“Under God” Is Safe, But Does it Matter?

The words “In God We Trust” and “Under God” are still safe and will be allowed to be printed on our currency and recited in our schools.  The United States Court of Appeals for the Ninth Circuit, one of the most liberal of all Federal Courts, ruled last Thursday that the slogans do not constitute a governmental establishment of religion.  This came from a lawsuit filed by Michael Newdow.

Hey, this is good news, no doubt about it.  We of course want to see the recognition of God’s providence and care over our nation continue to be printed and recited in our national currency and pledge.  For those of us who take seriously the book of Romans, we pray for our country and for our leaders to recognize that the God of the Bible builds up and tears down nations, potentially permitting them to self-destruct in their own sinful desire (Romans 1, 13).  Anytime a ruling or other happenstance supports the continued observance of God in our culture and country, I am pleased.

But let’s be realistic about what this ruling is all about, and to some degree, be perplexed.  The Ninth Circuit did not suddenly become convicted by Romans chapter 1 and 13 as mentioned above.  That is not their duty, and frankly, none of us want them citing biblical passages in the writing of their summation.  I don’t want judges citing the Koran, the Book of Mormon, or the eightfold path of enlightenment either.  As Christians, our prayers should be for men and women to sit in our courts who fear God, believe the Bible, and are moved by their faith, yet judge based on the constitution and rightly interpreting the law.  Thus, the reason for this ruling is simply because the Court decided that those simple slogans carry no theological significance as to make them a phrase of establishment.  The ruling was summarized like this:

It is not easy to discern any religious significance attendant the
payment of a bill with coin or currency on which has been imprinted ‘In
God We Trust’ or the study of a government publication or document
bearing that slogan. . . .   While ‘ceremonial’ and ‘patriotic’ may not
be particularly apt words to describe the category of the national
motto, it is excluded from First Amendment significance because the
motto has no theological or ritualistic impact. As stated by the
Congressional report, it has ‘spiritual and psychological value’ and
‘inspirational quality

According to the court’s opinion, the national motto and similar slogans carry with them a “pep rally” concept that can inspire us to be a better nation, but does not carry any kind of theological impact.  The word “God” is just another use of language to encourage the heart and spiritualize the mind.  And if possible, motivate us to be a better people and a better nation.  I find it incredibly interesting that the court is willing to let that interpretation win the day when by their own admission the slogan is pointless (at least to them), so why not error on the side of caution and remove any mention of a deity from all national pledges, currency, etc?
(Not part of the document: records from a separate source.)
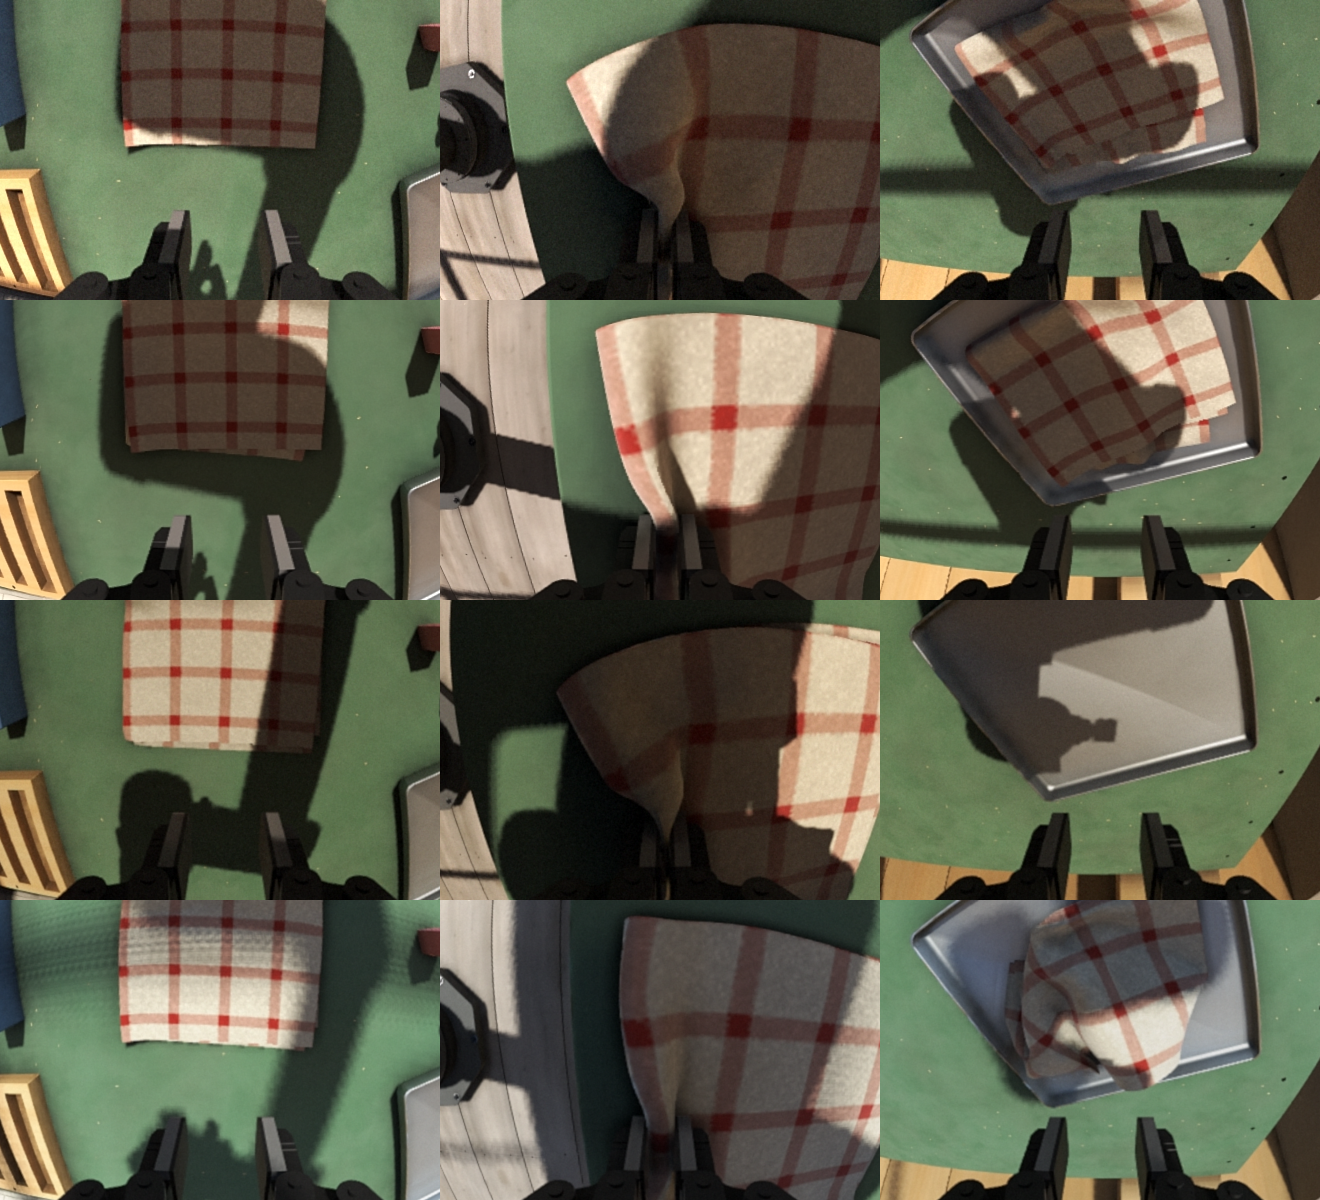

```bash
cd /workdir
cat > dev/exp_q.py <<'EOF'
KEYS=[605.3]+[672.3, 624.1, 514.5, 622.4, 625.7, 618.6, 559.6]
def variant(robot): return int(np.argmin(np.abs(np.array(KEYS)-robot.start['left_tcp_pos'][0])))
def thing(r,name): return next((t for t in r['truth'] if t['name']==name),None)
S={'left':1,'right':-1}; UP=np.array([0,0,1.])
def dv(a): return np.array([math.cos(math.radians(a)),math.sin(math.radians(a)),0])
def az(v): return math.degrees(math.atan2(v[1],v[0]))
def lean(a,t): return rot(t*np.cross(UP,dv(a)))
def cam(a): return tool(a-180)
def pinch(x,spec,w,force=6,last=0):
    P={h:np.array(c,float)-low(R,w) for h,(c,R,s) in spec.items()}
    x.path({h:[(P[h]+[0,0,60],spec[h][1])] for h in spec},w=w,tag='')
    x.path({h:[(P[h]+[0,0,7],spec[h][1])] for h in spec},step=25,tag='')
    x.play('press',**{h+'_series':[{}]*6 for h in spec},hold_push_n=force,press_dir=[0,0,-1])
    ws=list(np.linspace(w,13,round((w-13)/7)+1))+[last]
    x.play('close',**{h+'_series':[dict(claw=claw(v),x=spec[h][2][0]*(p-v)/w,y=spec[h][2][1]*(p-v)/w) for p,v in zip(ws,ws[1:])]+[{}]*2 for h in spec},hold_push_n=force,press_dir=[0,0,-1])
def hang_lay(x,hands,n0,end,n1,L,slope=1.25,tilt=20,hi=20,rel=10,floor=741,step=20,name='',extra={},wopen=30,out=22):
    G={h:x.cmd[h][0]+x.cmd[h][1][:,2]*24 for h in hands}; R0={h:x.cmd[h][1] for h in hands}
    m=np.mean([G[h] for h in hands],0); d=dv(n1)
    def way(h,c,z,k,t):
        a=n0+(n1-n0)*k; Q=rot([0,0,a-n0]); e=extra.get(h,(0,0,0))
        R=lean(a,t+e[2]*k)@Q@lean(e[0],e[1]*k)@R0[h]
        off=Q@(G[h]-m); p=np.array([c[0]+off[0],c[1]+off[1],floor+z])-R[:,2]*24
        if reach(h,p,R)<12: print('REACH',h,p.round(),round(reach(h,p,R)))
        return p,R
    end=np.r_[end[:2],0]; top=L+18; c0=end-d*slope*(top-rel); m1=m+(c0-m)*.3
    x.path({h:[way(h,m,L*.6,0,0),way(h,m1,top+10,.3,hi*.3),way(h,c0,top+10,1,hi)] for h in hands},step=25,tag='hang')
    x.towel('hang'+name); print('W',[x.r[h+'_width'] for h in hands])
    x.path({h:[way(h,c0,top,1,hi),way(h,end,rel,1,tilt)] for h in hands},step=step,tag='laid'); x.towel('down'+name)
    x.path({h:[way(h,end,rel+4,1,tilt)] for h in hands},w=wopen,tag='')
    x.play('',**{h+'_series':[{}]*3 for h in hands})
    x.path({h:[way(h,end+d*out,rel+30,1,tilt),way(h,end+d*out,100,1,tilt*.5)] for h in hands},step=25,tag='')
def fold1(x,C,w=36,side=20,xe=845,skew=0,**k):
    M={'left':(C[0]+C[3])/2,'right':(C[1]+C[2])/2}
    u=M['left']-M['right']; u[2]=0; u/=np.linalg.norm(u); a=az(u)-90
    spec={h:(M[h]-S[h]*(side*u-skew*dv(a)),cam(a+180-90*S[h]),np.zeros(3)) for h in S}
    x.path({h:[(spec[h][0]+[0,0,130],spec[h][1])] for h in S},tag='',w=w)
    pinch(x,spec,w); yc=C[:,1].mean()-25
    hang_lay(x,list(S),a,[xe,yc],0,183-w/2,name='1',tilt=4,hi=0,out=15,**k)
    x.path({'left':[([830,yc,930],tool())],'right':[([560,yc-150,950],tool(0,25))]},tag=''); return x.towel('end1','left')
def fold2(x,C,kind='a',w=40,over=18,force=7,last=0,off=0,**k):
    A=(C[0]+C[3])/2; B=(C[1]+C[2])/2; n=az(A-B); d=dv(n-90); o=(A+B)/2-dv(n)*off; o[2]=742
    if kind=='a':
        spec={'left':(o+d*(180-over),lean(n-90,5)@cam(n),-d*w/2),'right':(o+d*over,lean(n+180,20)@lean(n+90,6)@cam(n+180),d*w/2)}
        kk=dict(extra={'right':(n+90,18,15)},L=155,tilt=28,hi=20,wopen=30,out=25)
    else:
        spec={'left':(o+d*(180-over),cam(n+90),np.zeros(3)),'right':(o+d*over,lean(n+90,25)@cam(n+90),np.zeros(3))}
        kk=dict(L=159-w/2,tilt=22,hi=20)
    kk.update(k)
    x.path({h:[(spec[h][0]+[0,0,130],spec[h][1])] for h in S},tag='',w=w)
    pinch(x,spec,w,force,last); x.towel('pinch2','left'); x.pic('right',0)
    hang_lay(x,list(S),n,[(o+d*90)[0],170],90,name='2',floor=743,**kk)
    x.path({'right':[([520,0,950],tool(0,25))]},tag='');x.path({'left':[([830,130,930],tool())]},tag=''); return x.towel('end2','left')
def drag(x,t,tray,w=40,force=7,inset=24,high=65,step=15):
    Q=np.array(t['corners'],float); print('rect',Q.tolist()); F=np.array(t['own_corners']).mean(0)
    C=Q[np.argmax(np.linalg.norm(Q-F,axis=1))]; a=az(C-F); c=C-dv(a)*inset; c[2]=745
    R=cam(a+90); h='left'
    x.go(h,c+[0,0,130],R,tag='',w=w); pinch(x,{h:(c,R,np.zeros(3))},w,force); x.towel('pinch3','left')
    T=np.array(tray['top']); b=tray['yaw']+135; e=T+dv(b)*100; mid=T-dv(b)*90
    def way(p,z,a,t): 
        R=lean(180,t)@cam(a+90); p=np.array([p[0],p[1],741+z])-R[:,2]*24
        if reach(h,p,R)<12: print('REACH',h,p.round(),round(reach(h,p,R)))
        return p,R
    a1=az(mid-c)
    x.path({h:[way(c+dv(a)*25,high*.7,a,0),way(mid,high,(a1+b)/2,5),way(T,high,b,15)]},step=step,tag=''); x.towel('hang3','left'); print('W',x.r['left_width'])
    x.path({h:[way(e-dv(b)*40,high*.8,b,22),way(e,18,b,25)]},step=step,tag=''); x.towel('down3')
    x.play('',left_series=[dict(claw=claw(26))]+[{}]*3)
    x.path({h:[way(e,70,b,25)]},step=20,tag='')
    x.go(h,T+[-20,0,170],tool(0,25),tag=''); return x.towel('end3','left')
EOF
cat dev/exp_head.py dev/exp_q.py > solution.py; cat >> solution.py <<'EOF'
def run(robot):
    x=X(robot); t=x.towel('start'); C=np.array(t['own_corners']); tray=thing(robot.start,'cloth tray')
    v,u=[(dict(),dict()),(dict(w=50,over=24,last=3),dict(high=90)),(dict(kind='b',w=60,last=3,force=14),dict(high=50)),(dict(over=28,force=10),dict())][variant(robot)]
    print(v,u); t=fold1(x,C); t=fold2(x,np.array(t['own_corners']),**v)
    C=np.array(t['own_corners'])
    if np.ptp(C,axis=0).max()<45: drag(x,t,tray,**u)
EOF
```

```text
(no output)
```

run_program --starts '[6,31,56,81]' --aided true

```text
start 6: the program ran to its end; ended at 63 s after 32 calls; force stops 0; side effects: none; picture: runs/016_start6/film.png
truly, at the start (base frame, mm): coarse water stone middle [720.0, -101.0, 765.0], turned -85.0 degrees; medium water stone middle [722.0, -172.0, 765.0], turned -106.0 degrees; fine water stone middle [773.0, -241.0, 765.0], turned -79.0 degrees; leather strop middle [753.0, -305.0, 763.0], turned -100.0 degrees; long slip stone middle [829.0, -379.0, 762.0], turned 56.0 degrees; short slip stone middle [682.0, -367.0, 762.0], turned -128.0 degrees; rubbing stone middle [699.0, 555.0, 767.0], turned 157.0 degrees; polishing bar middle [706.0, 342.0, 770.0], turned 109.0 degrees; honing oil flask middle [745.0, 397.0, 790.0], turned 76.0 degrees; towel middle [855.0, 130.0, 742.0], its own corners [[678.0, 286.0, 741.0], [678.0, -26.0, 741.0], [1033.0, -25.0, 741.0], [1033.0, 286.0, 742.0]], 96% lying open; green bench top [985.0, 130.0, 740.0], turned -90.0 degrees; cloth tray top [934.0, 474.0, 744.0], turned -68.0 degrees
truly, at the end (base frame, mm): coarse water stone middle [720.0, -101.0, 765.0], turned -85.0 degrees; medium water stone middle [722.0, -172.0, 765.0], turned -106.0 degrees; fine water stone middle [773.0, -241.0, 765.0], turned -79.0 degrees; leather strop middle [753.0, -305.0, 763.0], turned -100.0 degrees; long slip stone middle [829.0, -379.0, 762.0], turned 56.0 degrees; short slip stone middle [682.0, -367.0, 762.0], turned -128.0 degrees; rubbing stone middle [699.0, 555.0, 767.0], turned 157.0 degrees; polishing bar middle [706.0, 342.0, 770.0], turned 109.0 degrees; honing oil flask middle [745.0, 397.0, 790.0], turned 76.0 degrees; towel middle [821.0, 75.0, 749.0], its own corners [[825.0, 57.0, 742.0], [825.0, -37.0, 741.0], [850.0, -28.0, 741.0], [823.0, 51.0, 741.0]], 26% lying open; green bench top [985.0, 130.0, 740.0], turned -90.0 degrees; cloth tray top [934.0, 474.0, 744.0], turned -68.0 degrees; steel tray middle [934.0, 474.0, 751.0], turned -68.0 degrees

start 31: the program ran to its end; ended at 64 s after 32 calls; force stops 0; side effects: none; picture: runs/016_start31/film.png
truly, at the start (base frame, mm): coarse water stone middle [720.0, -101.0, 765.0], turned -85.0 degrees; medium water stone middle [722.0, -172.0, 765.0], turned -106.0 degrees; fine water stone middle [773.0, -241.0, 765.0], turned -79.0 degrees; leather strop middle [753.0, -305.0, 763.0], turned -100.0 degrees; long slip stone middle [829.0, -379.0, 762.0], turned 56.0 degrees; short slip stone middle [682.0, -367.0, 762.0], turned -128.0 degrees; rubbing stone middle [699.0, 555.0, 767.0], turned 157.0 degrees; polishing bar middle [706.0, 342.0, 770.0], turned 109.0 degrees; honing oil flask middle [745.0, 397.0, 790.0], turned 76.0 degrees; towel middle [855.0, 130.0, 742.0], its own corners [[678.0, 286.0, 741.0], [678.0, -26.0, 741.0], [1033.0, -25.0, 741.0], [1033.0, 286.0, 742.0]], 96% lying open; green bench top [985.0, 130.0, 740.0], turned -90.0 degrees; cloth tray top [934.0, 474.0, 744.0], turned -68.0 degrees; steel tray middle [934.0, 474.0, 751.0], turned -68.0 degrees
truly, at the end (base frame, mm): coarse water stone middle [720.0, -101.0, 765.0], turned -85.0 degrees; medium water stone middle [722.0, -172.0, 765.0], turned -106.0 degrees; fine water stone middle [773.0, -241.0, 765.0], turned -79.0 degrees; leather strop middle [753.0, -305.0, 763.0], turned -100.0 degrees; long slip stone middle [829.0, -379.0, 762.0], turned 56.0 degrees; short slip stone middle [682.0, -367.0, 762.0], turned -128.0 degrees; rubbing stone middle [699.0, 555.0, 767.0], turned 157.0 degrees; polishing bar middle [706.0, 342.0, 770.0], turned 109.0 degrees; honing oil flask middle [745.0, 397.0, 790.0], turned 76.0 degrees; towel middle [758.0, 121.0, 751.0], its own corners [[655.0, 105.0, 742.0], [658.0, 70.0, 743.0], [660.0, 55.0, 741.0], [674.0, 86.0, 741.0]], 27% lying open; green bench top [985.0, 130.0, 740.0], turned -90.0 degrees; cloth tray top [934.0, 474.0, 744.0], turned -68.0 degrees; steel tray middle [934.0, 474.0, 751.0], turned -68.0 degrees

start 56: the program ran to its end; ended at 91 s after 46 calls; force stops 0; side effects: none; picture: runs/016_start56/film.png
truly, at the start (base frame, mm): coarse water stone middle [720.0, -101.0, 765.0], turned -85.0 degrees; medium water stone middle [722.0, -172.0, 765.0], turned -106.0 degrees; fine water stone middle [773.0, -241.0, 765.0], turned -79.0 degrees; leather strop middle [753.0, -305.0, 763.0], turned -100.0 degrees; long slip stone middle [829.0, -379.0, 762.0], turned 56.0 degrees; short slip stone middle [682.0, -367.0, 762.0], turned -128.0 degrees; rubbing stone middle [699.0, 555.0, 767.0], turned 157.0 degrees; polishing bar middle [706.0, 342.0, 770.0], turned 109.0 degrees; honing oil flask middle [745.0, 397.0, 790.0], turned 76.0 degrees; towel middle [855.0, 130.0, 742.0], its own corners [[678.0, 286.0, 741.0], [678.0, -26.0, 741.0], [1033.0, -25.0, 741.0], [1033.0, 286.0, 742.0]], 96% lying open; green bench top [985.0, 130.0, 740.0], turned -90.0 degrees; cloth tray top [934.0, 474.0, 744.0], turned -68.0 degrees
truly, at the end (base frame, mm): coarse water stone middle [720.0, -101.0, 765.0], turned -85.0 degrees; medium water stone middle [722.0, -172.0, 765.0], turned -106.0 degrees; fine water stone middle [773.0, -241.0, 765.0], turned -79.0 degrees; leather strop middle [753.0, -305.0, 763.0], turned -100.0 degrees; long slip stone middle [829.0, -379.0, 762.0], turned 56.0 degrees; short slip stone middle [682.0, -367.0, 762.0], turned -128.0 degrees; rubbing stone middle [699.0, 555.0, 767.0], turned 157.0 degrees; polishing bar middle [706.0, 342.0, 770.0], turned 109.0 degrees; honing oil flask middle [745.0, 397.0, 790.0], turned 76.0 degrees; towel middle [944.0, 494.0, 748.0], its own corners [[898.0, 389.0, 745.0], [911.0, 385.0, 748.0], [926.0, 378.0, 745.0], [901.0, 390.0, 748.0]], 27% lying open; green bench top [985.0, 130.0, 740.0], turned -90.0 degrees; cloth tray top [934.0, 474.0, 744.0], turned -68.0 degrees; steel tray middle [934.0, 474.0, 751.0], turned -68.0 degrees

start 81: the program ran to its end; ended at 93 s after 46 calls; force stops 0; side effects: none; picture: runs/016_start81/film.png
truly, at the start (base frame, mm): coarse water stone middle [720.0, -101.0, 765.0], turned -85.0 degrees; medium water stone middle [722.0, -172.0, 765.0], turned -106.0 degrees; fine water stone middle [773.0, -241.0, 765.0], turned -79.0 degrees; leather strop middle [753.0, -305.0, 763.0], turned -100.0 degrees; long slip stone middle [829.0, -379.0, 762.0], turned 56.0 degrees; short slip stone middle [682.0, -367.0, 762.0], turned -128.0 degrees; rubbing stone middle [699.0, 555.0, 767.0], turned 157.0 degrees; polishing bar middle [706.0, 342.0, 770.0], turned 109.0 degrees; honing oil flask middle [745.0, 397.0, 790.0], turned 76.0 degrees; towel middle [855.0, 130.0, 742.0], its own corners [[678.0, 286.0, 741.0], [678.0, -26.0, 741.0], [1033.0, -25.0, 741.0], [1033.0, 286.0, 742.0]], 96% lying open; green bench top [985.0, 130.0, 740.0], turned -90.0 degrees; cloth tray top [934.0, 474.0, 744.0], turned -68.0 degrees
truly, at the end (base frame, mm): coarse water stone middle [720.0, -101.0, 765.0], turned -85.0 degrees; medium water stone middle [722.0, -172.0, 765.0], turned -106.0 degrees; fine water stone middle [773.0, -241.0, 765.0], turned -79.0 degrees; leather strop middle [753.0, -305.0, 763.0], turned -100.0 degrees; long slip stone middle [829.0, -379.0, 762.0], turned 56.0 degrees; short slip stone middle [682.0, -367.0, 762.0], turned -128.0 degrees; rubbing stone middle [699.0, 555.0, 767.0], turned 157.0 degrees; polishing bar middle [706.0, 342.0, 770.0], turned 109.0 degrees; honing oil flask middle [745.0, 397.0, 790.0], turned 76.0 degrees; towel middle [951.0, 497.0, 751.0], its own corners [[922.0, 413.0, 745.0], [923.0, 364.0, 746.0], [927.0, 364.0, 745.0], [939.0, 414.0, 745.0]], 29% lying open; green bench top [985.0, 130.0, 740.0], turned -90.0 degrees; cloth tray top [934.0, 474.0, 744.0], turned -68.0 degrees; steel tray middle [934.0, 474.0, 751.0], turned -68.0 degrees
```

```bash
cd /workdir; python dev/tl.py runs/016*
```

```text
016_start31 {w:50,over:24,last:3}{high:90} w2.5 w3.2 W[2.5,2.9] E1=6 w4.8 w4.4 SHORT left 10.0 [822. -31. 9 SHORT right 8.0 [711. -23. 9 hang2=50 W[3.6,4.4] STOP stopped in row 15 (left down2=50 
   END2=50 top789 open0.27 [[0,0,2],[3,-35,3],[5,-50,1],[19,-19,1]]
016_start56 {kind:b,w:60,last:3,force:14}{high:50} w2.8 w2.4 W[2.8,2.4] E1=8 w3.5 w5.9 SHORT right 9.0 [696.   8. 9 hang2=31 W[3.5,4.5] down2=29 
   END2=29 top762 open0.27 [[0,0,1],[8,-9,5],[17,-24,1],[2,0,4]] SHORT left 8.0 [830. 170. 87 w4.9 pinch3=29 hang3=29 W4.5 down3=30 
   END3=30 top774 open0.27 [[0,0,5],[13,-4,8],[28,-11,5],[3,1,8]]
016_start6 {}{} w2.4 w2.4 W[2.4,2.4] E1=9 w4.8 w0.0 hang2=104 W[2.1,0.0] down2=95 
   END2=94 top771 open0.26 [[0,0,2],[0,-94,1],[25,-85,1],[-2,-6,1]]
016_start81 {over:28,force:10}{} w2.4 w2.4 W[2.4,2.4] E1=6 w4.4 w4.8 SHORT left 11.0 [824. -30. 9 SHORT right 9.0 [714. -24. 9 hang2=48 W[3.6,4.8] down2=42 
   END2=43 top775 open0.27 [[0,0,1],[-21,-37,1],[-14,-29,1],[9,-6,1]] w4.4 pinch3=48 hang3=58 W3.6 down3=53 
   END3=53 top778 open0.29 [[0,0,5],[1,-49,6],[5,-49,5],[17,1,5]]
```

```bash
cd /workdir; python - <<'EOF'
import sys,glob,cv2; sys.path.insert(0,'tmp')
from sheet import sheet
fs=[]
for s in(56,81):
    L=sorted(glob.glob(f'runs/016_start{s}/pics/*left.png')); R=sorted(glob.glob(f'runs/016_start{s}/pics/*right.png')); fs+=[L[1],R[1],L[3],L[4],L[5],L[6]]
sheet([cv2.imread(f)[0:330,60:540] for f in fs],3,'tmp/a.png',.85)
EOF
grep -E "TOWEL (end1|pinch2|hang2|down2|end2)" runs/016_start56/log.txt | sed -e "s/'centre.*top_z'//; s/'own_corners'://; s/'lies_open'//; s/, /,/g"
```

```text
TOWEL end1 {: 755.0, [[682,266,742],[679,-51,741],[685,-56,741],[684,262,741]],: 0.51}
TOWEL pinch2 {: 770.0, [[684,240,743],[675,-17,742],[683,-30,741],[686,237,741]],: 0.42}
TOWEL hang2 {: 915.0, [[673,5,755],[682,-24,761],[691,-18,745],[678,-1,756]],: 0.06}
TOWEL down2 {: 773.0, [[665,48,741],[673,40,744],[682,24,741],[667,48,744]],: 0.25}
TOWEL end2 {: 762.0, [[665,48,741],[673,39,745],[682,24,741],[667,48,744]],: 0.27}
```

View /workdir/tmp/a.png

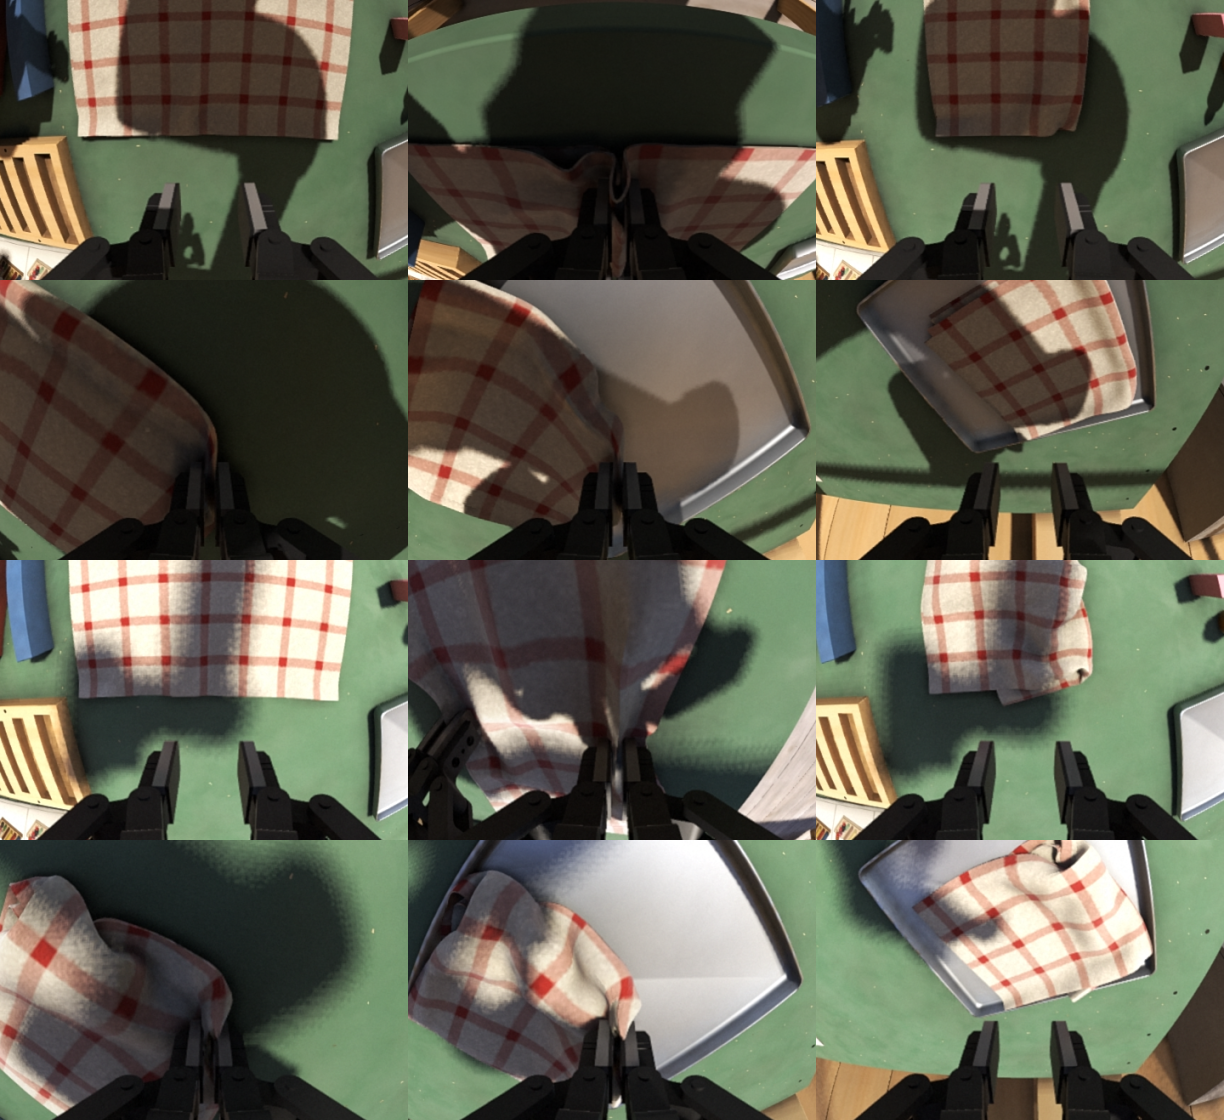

More concerning to me than if the words “Under God” remain on our money is if the summation of the court’s ruling hits home in ways that should cause our knees to buckle.  Not as it relates to our country, but rather as it relates to our churches.  When our churches hear the word “God” I wonder what comes to mind.  After all, that is most important thing about us.  A.W. Tozer says it best:  “What comes into our minds when we think about God is the most important thing about us. . . .for this reason the gravest question before the Church is always God Himself.”  The court’s understanding of how “Under God” is understood by our country to be more of a motivational, patriotic emblem carries a striking and painful parallel to how we in the Church are progressing in our view of God.  We go church to “get something”, to “feel better”, and to “increase our worth, wealth, and significance.”  But can many who shout in the streets about the removal of the Ten Commandments from the schools actually recite them?  Can the many who speak in anger against those who would dare act to remove “Under God” from our currency actually say they are under God?  Are our concerns about these kind of issues more political than spiritual?  Listen to what Dr. Russell Moore has to say about this issue:

Why are we so desperate to see “God” affirmed by the outside culture,
even when the “God” they’re talking about more closely resembles Zeus
(or, as in this case, Lucifer) than Yahweh? When we reach this point of
perpetual outrage, are we closer to identity politics than gospel
proclamation? I’m afraid so.

  What if, instead, we loved the world the way God does (Jn. 3:16),
and not the way the satanic powers ask us to? What if we loved the
world through verbal proclamation and self-sacrificial giving, not by
seeking product placement for the Trinity? Rather than expecting our
politicians and musicians and actors to placate us with platitudes to
some generic god, let’s work with them where we can on “doing good to
all people” (Gal. 6:10).
Let’s proclaim the God of a crucified and resurrected Lord Jesus. And
let’s teach our kids and our converts the actual content of the
biblical revelation.


I am thrilled to hear of the court’s decision.  I am more thrilled when I see the people of God more concerned with being crucified with Christ than with a slogan on a dollar bill.